In the East, on the contrary, an active and hopeful life developed. The great kings of the Lagidæan kingdom, the first three Ptolemies, fully appreciated the importance of intellectual life to the position of their kingdom in the world. All that Greek culture offered they tried to attract to Alexandria, and they managed to win for their capital the leading position in literature and science. But in other respects the kingdom of the Lagidæ is by no means the state in which the life of the new time reaches its full development. However much, in opposition to the Greek world, in conflict with Macedonia, they coquette with the Hellenic idea of liberty, within their own jurisdiction they cannot endure the independence and the free constitution of the Greek polis, and their subjects are by no means initiated into the new world-culture, but are kept in complete subjugation, sharply distinguished from the ruling classes, the Macedonians and Greeks, to whom also no freedom of political movement whatever is granted.[1]

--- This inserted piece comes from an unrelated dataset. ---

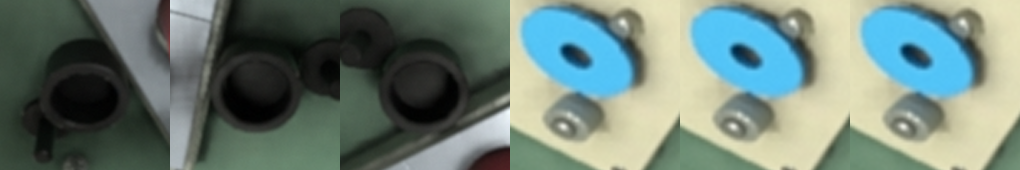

The development in Asia follows a very different course. Here, through the activity of the great founders of cities, Antigonus, Lysimachus, Seleucus I, and Antiochus I, one Greek city arises after another, from the Hellespont through Asia Minor, Syria, Mesopotamia, Babylonia, Media, as far as Bactria and India; and from them grow the great centres of culture, full of independent life, by which the Asiatic population is introduced to the modern world-civilisation and becomes Hellenised. Antigonus deliberately supported the independence of the cities within the great organic body of the kingdom, thus following on the lines of the Hellenic league under Philip and Alexander. By the pressure of political necessity and the fact that they could maintain their power only by winning the attachment and fidelity of their subjects, the Seleucidæ were forced into the same ways. And side by side with the great kingdom the political struggle creates a great number of powers of the second rank, in part pure Greek communities, like Rhodes, Chios, Cyzicus, Byzantium, Heraclea, in part newly formed states of Greek origin, like the kingdom of Pergamus and later the Bactrian kingdom, in part fragments of the old Persian kingdom, like Bithynia, Pontus, Cappadocia, Armenia, Atropatene, and not much later the Parthian kingdom. Among these states the eastern retain their oriental character, while the western are forced to pass more and more into the culture of Hellenism.